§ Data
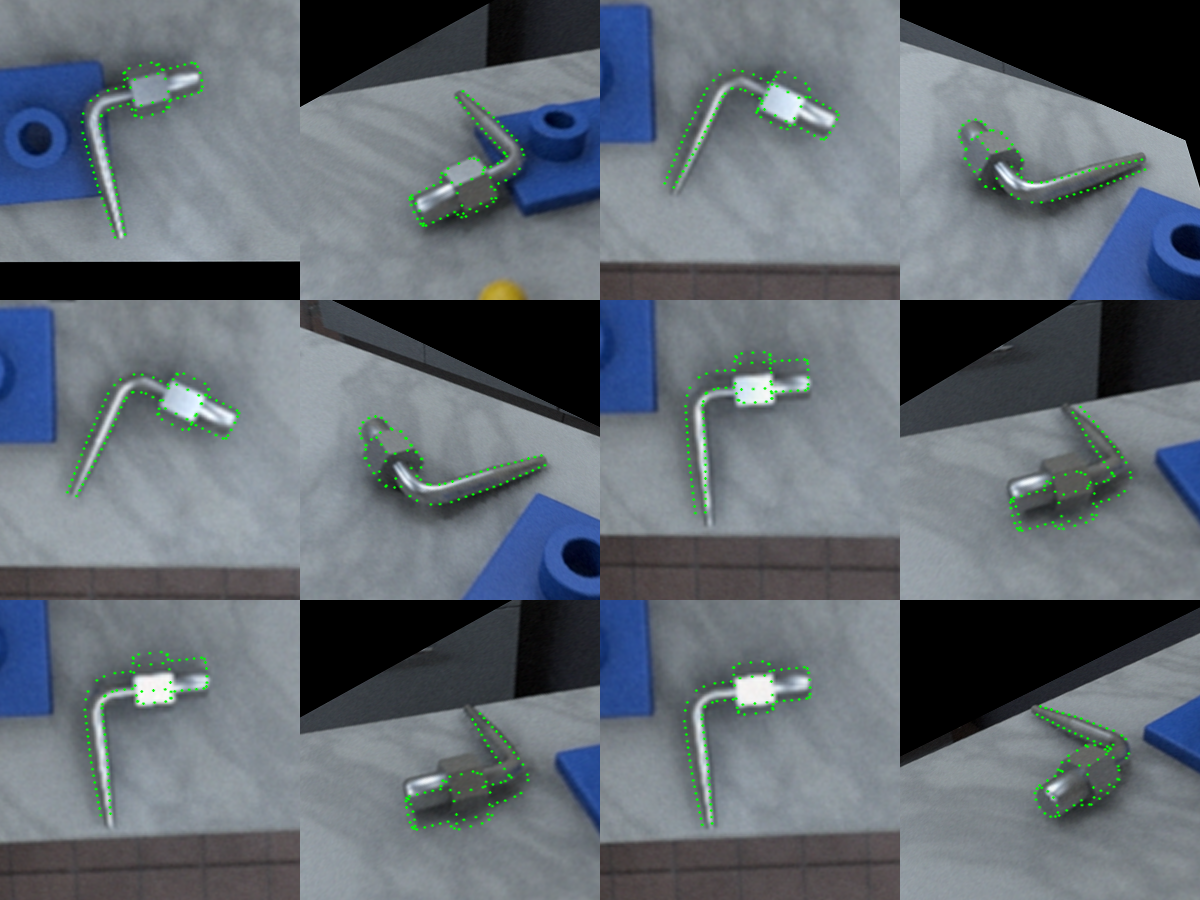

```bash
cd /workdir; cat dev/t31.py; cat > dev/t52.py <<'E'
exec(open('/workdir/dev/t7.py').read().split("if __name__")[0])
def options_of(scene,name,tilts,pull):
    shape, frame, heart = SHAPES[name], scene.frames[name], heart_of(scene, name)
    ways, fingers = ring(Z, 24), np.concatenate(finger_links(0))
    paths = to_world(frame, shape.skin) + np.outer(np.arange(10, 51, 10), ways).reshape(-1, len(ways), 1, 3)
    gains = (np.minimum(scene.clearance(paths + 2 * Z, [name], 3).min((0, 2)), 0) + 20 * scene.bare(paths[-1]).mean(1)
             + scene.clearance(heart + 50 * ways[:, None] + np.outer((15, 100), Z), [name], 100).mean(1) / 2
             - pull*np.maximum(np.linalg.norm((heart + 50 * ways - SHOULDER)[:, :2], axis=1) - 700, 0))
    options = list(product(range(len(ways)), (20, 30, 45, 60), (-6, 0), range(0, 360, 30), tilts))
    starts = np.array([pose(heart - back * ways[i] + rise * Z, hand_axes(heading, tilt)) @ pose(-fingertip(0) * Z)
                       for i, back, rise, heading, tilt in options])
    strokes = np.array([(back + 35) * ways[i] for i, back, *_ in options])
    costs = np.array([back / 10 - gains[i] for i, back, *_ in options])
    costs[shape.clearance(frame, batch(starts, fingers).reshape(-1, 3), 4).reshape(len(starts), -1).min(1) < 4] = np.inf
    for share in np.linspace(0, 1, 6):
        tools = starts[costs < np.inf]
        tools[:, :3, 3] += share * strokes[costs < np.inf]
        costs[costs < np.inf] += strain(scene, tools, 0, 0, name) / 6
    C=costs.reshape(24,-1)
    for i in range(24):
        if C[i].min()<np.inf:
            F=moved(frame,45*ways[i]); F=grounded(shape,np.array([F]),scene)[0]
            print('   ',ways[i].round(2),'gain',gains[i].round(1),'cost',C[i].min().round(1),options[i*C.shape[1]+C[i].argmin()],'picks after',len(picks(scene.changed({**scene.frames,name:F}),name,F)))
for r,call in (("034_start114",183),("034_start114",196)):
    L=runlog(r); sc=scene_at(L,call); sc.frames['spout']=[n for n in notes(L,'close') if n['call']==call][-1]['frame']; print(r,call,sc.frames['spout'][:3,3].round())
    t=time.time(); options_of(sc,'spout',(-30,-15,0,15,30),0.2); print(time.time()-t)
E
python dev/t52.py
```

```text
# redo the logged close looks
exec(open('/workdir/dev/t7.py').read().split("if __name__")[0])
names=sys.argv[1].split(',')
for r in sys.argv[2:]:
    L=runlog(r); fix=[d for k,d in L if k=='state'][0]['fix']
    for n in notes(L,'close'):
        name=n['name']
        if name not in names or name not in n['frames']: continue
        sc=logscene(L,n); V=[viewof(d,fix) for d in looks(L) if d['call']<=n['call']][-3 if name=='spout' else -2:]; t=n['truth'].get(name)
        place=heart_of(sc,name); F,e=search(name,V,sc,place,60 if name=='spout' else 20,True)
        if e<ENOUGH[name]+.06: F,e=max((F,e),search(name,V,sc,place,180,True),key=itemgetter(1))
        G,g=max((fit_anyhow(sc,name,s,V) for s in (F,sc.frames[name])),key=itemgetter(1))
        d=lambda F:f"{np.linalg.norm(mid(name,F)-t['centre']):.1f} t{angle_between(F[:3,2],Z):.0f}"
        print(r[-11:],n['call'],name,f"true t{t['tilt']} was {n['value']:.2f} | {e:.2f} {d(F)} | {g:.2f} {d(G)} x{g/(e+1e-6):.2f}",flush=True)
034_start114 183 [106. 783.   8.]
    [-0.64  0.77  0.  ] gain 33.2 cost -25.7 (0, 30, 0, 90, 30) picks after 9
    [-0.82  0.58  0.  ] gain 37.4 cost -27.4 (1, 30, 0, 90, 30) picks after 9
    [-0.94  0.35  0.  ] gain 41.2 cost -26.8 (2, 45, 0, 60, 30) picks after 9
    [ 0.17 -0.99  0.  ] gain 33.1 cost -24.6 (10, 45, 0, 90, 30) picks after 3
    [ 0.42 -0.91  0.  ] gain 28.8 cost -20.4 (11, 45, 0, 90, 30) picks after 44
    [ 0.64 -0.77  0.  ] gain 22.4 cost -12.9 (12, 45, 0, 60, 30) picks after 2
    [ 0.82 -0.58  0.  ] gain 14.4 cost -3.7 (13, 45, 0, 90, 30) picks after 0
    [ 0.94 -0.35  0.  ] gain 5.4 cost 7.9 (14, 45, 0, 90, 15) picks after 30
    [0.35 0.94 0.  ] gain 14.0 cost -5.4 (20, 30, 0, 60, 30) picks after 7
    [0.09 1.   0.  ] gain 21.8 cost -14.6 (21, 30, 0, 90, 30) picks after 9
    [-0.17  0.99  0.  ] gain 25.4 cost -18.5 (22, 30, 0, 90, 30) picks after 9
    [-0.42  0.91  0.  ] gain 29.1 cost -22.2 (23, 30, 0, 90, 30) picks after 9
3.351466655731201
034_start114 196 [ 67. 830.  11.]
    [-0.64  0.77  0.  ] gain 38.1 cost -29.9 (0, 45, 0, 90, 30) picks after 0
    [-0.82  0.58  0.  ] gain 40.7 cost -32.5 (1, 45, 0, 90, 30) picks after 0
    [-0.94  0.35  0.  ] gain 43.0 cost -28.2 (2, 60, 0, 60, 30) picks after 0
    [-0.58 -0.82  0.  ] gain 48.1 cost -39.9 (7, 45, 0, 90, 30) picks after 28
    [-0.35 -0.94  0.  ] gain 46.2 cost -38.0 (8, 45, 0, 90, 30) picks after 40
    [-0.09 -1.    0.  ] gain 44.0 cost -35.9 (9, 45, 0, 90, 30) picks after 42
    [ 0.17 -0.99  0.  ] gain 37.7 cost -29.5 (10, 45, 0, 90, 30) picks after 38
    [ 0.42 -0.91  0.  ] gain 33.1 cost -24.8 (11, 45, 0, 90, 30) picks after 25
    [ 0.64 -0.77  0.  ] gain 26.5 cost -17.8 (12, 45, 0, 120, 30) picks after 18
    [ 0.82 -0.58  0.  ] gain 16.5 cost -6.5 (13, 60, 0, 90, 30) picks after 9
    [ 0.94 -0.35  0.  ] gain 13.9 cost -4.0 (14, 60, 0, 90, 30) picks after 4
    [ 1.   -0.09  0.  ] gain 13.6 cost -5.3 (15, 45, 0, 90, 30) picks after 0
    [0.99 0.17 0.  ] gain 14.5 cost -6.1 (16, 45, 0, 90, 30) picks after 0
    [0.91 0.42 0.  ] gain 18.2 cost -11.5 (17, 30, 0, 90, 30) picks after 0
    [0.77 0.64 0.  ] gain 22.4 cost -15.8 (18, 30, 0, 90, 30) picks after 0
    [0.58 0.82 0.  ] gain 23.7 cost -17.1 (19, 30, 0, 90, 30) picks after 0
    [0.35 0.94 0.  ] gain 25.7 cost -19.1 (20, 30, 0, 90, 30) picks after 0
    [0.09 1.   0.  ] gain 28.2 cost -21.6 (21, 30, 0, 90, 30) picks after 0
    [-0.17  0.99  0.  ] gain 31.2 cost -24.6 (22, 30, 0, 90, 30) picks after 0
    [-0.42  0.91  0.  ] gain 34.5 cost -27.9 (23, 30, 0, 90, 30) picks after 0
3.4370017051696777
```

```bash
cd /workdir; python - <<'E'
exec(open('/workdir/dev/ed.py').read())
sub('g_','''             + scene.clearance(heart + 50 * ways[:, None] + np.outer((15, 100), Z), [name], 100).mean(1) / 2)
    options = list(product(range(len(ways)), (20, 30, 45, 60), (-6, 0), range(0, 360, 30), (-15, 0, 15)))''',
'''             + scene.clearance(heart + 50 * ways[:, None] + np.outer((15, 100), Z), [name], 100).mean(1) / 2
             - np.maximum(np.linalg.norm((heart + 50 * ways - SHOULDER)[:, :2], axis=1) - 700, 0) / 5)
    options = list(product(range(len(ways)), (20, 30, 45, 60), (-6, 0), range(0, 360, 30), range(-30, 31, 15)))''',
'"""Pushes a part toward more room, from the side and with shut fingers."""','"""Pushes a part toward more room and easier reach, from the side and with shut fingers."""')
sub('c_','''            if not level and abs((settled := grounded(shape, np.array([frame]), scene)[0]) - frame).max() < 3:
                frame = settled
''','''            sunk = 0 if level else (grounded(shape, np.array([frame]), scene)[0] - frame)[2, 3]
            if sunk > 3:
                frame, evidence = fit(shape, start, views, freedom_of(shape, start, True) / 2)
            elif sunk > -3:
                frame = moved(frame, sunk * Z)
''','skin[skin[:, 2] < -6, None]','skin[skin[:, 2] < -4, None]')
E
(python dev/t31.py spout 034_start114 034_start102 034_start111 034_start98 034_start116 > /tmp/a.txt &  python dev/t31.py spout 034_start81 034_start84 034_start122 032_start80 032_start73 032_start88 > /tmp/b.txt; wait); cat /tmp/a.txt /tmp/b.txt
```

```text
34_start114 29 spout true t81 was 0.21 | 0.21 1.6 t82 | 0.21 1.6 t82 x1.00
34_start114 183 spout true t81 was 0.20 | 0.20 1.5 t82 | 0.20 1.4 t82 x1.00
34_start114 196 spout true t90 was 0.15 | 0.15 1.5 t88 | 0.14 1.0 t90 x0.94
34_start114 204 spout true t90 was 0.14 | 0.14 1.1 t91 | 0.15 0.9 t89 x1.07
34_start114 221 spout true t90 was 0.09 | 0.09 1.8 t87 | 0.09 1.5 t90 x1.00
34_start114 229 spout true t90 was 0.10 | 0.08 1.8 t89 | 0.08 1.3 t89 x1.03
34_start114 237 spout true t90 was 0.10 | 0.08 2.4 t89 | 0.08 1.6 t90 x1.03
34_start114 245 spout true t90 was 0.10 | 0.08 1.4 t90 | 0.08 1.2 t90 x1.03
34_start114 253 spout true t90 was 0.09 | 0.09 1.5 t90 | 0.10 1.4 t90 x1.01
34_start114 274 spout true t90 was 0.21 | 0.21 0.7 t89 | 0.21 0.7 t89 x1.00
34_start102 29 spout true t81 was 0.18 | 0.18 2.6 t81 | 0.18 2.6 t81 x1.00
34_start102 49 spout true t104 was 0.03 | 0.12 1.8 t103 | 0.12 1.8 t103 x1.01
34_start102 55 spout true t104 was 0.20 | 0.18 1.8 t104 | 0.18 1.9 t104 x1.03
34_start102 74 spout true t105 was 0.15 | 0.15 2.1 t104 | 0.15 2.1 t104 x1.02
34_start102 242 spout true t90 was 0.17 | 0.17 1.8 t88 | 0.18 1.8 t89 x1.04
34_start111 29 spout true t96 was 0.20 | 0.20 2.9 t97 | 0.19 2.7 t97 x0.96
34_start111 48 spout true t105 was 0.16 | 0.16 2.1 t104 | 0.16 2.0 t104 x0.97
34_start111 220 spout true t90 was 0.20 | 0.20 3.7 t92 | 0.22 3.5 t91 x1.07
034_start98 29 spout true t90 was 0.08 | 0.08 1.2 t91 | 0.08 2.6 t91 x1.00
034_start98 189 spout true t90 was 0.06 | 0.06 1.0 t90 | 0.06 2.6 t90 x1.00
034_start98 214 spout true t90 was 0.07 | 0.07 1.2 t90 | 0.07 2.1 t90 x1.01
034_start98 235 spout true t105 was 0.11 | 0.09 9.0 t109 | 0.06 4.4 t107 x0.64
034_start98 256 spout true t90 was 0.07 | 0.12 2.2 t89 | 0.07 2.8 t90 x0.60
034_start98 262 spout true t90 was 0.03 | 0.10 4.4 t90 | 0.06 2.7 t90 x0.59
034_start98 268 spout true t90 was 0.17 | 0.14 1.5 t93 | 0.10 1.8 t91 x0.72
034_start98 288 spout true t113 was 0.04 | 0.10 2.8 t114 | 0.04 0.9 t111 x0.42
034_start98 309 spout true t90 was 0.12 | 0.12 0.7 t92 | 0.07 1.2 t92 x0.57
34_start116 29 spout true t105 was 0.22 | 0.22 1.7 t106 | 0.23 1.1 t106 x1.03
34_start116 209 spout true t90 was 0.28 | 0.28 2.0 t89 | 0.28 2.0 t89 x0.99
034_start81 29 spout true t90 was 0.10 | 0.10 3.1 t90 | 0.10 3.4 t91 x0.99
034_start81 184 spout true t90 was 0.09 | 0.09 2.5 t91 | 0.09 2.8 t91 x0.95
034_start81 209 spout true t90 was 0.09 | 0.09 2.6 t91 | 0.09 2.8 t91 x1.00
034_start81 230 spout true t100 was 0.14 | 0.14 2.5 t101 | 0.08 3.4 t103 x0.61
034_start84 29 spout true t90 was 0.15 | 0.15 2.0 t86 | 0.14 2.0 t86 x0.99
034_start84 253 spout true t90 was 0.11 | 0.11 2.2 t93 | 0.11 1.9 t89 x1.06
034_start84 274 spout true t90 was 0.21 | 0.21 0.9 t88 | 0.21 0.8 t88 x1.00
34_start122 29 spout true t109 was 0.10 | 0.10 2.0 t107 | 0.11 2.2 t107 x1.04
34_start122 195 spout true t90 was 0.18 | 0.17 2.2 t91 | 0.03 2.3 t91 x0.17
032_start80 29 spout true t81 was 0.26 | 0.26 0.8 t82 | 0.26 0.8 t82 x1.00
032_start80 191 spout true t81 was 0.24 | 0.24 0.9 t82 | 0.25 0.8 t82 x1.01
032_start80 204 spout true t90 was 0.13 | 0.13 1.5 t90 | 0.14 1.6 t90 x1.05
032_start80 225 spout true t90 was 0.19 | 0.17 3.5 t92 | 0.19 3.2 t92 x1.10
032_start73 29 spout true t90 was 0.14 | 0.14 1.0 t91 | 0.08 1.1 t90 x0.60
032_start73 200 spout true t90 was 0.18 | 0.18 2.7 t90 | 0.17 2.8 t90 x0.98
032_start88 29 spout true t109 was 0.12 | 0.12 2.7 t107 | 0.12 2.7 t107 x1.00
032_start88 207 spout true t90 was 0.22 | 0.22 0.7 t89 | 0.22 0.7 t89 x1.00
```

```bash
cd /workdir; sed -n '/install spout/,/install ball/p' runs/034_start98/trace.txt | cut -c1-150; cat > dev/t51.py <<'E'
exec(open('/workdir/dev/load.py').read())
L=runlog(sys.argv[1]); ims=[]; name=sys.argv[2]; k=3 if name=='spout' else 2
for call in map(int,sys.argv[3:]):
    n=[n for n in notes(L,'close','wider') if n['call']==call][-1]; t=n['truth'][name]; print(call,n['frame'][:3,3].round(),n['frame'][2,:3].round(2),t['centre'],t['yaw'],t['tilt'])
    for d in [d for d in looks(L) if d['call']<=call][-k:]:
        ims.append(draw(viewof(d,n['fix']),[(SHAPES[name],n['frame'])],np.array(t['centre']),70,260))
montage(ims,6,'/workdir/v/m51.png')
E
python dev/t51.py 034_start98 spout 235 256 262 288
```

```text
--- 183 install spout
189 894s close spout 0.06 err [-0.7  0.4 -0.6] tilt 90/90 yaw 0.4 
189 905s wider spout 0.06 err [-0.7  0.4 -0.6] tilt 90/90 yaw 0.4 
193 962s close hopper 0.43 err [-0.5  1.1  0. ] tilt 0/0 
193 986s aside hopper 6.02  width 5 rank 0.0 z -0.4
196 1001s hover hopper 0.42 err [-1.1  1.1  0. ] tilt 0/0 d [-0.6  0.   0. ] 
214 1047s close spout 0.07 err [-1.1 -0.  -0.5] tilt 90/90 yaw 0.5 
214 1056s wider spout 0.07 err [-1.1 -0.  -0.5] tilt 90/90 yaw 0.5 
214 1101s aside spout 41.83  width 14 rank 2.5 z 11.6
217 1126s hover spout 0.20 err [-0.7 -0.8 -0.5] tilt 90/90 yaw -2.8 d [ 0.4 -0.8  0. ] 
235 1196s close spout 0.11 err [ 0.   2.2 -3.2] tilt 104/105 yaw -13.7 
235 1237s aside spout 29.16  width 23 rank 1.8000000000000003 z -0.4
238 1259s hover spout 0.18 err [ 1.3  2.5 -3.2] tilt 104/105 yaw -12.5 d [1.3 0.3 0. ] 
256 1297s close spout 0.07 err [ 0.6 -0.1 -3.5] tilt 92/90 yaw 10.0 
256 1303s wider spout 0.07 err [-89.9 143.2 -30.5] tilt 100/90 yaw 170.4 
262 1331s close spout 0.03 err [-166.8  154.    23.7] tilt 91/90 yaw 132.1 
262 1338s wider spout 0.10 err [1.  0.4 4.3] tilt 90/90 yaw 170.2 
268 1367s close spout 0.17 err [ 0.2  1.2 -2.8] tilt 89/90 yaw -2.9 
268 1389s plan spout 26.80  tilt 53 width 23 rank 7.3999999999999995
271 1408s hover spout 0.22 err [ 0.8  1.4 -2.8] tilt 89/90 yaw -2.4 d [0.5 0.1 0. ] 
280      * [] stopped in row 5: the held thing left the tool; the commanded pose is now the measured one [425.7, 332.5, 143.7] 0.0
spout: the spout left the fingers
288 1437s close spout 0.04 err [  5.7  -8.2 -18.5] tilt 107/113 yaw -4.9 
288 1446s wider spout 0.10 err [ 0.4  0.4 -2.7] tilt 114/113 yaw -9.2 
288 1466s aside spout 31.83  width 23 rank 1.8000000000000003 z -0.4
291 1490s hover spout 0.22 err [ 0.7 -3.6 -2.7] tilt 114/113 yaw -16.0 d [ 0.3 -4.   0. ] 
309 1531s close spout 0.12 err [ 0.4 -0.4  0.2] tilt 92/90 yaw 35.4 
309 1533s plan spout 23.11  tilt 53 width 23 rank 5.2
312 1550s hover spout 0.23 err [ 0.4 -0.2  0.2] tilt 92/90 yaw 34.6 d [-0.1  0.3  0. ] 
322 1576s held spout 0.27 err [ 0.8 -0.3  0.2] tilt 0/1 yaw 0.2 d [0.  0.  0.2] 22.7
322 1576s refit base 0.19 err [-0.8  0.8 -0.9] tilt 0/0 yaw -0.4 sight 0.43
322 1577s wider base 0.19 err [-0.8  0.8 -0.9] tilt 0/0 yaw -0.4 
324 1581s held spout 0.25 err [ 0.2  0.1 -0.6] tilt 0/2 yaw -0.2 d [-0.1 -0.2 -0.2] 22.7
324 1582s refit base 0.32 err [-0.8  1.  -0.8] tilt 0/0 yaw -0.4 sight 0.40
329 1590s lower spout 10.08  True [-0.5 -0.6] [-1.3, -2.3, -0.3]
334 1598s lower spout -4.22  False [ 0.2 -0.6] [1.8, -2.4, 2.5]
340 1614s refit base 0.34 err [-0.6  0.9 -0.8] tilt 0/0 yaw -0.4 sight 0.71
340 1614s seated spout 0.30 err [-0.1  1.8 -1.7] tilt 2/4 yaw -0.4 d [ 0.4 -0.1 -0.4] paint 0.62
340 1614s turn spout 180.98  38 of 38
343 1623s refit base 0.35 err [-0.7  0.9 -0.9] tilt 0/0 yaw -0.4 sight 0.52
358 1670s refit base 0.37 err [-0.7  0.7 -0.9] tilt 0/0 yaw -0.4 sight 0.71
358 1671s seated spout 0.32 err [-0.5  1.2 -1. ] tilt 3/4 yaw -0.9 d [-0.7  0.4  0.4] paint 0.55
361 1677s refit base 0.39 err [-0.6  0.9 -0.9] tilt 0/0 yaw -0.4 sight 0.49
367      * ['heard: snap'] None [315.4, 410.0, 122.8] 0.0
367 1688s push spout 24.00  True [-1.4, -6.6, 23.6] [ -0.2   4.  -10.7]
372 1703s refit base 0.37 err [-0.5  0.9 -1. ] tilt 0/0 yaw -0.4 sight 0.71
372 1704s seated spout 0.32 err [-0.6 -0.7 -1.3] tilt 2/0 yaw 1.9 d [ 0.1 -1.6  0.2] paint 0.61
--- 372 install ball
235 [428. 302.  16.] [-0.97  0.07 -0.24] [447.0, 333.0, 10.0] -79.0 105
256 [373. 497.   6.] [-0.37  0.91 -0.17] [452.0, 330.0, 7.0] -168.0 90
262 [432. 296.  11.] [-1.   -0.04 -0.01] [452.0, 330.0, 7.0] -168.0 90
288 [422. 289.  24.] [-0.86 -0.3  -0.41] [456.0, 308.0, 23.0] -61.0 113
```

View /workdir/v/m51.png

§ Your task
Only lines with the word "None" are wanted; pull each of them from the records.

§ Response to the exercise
             + scene.clearance(heart + 50 * ways[:, None] + np.outer((15, 100), Z), [name], 100).mean(1) / 2
sub('g_','''             + scene.clearance(heart + 50 * ways[:, None] + np.outer((15, 100), Z), [name], 100).mean(1) / 2)
'''             + scene.clearance(heart + 50 * ways[:, None] + np.outer((15, 100), Z), [name], 100).mean(1) / 2
''','skin[skin[:, 2] < -6, None]','skin[skin[:, 2] < -4, None]')
367      * ['heard: snap'] None [315.4, 410.0, 122.8] 0.0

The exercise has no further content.